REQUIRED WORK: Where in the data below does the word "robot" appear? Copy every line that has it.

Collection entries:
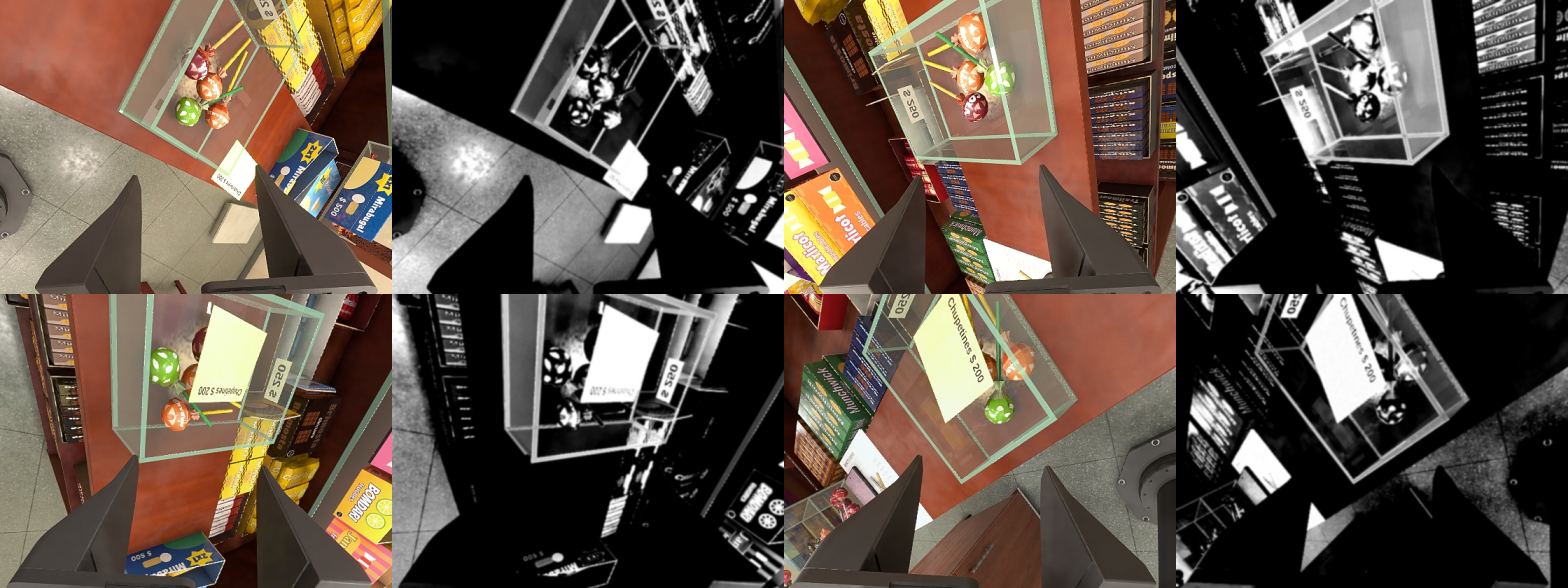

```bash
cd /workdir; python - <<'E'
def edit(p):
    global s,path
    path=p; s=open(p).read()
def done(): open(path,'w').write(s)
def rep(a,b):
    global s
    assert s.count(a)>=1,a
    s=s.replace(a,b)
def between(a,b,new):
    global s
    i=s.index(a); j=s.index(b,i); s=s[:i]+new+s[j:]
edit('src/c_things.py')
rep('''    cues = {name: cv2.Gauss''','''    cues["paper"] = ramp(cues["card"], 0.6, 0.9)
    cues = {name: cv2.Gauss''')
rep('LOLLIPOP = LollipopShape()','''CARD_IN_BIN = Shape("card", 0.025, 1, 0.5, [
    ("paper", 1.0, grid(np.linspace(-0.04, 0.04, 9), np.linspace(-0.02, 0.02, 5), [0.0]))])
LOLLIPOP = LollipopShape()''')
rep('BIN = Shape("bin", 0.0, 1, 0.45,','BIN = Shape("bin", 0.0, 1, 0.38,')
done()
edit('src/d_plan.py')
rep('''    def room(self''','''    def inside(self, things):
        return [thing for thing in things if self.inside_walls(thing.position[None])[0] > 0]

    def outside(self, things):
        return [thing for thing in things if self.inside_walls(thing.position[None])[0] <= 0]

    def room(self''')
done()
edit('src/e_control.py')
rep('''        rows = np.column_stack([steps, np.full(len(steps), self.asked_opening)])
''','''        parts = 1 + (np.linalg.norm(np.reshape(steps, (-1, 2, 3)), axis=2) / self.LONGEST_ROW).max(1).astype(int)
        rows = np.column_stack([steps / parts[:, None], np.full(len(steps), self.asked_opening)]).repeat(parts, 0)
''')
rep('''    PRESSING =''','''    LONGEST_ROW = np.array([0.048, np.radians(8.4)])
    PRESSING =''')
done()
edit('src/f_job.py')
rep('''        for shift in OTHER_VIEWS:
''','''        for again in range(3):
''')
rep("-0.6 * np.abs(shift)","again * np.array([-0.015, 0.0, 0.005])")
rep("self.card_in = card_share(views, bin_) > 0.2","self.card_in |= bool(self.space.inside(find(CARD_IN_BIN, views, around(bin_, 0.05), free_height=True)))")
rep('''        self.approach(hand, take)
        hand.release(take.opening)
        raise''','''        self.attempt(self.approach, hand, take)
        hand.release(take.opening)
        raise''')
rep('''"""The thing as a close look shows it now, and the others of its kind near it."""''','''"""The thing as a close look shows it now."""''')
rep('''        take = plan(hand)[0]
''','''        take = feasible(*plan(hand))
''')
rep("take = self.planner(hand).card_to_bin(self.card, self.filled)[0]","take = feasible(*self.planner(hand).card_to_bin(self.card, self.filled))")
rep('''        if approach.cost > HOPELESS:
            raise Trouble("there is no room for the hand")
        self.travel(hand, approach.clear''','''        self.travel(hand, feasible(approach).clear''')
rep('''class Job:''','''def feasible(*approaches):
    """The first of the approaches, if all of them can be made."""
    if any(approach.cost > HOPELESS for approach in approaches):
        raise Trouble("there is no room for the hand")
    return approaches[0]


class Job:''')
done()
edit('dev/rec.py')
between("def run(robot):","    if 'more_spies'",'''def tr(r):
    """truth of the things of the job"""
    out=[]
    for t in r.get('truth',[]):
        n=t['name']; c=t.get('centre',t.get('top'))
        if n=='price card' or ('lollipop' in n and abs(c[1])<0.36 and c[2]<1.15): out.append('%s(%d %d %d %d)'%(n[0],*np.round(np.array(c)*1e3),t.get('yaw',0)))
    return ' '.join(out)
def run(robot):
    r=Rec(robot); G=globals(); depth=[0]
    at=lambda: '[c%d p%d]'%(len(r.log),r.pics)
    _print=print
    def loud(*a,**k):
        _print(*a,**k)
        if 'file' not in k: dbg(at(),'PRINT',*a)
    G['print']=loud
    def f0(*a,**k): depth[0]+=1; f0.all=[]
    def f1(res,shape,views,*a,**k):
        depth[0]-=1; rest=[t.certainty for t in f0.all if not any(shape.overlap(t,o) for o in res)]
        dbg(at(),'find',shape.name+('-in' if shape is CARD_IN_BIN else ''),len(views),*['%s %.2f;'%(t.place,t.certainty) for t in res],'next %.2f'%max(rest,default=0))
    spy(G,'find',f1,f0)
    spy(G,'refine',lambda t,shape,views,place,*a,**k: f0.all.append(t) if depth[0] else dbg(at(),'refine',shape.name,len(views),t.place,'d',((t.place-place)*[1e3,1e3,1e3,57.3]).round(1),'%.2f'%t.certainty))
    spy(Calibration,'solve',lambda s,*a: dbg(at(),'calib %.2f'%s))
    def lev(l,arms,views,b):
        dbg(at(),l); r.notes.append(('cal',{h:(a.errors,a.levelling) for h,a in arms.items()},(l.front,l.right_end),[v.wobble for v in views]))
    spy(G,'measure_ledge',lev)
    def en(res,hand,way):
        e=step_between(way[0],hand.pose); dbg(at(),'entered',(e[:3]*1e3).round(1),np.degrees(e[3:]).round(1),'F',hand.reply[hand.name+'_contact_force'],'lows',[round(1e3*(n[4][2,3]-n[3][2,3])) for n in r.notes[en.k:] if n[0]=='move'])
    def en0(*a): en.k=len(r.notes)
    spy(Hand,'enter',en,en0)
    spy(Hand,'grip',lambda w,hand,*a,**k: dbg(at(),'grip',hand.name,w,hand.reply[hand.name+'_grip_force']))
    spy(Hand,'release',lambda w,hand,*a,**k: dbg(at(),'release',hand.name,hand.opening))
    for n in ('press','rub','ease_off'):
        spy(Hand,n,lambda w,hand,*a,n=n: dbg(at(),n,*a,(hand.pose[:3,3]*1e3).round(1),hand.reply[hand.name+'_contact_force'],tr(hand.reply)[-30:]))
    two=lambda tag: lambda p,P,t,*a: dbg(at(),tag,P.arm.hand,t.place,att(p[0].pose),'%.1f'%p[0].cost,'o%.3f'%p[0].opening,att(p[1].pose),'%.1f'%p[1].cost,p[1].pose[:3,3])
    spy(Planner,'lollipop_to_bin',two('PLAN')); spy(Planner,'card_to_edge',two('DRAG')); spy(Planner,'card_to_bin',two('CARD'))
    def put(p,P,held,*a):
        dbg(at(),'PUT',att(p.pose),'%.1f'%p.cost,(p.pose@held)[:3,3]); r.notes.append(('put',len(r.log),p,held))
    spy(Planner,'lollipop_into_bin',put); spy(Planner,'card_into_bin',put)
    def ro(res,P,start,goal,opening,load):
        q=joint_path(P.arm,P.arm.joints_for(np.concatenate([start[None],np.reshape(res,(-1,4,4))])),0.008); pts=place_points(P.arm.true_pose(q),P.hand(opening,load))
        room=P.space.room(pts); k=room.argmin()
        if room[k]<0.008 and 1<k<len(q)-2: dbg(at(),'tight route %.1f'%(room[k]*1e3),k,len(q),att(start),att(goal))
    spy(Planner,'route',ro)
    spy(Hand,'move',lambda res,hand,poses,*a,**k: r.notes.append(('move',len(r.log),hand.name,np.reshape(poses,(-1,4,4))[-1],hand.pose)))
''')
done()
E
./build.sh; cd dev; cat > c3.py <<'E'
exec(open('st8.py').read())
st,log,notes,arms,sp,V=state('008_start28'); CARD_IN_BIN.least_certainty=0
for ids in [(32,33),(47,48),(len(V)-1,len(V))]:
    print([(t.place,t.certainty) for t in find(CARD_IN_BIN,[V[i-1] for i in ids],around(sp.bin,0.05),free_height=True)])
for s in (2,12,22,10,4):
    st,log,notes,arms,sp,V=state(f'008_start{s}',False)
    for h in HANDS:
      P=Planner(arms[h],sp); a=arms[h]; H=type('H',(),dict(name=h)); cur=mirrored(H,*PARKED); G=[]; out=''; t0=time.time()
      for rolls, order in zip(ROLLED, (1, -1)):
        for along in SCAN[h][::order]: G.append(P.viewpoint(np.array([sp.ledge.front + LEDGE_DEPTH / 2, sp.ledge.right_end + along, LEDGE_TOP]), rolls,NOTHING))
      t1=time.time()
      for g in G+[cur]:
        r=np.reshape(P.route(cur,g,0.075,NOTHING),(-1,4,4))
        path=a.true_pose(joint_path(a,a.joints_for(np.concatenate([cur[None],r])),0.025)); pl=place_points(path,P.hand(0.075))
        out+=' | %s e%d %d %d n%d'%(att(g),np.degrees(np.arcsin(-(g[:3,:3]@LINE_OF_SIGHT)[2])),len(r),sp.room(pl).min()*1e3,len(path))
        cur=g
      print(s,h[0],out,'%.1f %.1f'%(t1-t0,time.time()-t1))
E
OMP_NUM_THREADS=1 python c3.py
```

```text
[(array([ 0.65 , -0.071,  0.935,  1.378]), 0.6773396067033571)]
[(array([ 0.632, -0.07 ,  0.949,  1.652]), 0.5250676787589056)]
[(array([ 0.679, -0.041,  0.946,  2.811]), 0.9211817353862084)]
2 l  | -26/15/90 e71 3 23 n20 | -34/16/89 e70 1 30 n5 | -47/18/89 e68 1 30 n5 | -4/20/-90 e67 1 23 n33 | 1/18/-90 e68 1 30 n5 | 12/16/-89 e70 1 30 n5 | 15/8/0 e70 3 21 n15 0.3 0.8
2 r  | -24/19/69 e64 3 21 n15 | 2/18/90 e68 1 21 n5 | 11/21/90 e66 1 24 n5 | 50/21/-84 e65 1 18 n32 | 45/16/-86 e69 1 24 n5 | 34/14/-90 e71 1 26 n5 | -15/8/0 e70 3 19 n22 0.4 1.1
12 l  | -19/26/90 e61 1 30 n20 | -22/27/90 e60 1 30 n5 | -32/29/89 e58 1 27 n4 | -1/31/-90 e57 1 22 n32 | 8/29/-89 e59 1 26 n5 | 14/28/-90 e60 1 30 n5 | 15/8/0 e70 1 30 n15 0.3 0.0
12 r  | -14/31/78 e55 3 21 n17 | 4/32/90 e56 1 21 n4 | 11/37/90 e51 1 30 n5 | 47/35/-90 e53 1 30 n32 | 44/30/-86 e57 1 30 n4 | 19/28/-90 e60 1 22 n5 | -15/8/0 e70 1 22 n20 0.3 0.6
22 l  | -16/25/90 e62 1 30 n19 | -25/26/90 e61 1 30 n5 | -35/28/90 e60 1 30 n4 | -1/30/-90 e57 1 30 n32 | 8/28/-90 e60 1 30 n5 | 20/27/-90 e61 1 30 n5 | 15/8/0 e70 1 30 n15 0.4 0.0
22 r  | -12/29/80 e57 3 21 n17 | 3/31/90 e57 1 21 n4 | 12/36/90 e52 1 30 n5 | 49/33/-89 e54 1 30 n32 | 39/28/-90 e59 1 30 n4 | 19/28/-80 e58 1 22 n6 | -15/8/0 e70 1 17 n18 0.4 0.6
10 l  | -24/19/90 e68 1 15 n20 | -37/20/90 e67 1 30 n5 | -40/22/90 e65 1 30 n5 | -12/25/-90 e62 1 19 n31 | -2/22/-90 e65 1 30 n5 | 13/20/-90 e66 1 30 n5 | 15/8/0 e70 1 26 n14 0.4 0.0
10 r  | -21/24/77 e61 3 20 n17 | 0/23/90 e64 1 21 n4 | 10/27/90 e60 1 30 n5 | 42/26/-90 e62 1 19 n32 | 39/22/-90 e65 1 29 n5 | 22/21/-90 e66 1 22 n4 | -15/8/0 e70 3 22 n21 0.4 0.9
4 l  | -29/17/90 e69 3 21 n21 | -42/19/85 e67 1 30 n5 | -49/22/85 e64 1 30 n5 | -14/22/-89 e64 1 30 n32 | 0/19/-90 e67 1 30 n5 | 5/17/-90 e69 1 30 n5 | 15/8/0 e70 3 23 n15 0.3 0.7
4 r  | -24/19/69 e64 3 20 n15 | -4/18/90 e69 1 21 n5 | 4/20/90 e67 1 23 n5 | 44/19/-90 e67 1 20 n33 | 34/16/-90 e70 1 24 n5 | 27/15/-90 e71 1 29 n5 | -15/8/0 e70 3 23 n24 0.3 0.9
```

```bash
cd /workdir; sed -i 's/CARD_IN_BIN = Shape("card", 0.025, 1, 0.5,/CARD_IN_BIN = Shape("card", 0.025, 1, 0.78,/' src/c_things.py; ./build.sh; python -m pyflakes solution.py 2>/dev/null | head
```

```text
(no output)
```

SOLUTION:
between("def run(robot):","    if 'more_spies'",'''def tr(r):
def run(robot):
    r=Rec(robot); G=globals(); depth=[0]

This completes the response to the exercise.